On the strength of this organizing model, Gayle McLaughlin was elected to two terms as mayor and two terms as city councilor, and was endorsed by Bernie Sanders for her final city council run. While in office, McLaughlin and her allies in the RPA passed the first Fair Rent Control law in California in 30 years, increased local minimum wage to $15, opposed the construction of local jails, ended local criminalization of the homeless, reduced homicides by 75% in eight years, reformed policing, forced Chevron to pay $7.5 million in additional taxes to the city per year, opposed privatizing public education and charter schools, and brought greener and cheaper energy to 85% of homeowners and businesses in the city.

Today, the RPA has a supermajority on the Richmond city council. And in 2018, McLaughlin is taking her socialist politics and the RPA model statewide.

McLaughlin is running for Lt. Governor as an independent “No Party Preference” candidate, with the explicit goal of using her campaign and her office to build the kind of leftist activist-electoral coalitions she helped forge in Richmond across the state—and she sees DSA as a key ally in that project.

Three California DSA chapters (San Francisco, East Bay, and SF Peninsula) have already voted to support McLaughlin’s campaign. The support of DSA-LA, the largest chapter in the state, would send a clear message that we stand united, as democratic socialists, behind a rare committed socialist candidate for statewide office who has not only built and remained accountable to a democratic organization, but who might actually win.
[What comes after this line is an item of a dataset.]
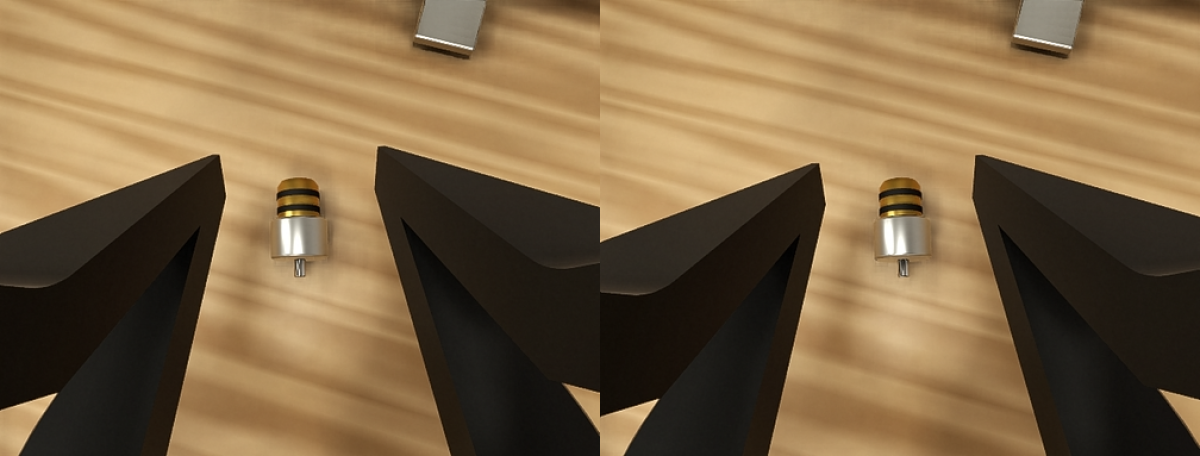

Her opponents include West Covina State Senator Ed Hernandez, Sacramento developer and former Ambassador to Hungary Eleni Kounalakis, Bay Area lawyer and former Ambassador to Australia Jeff Bleich, LA doctor Asif Mahmood, and San Diego lawyer Cameron Gharabiklou. None of these candidates have pledged to run a campaign free of corporate money, none of them are committed socialists, and all of them are either lifelong players in the California Democratic Party machine or newcomers with no political or organizing experience.

But Gayle McLaughlin isn’t just good for California, she’s good for DSA-LA. Her platform priorities (which you can find in her candidate questionnaire) read like a DSA-LA wishlist, and we stand to directly benefit from her commitment to using her campaign and office as a vehicle for building independent local power.

If she becomes Lieutenant Governor, she has committed to maintaining the RPA model of responsiveness and accountability to members and coalition partners. DSA’s statewide endorsement would ensure us a seat at that table. As an added bonus, collaborating with other California DSA chapters will help lay the groundwork for a strong statewide DSA organization.

But most importantly, supporting the McLaughlin campaign will give us a chance to activate our membership with a candidate we can all rally behind. In socialistic synergy with our other chapter-wide campaigns, we need to hit the streets to let our fellow Angelenos know what DSA-LA is fighting for—yes, to get Gayle elected, and to repeal Costa-Hawkins, but also to make DSA a household name across Los Angeles, and to keep growing through 2018, and to build stronger connections with our allied organizations across the city.

Endorsement Timeline 

December 10, 2017: DSA-LA’s Electoral Politics committee votes unanimously to endorse Gayle McLaughlin for Lieutenant Governor of California

December 16, 2017: Candidate Gayle McLaughlin speaks at DSA-LA’s chapter meeting along with a Q&A session

December 17 - 22, 2017: Open call for for member statements for or against the proposal to endorse Gayle McLaughlin. Statements will be posted publicly on a central website on a rolling basis (after a brief review for relevance and civility—these are going up on the internet) for all members to read in advance of the chapter-wide vote.

December 23, 2017 - January 2, 2018: The entire chapter votes electronically on the proposal to endorse Gayle McLaughlin for Lieutenant Governor of California.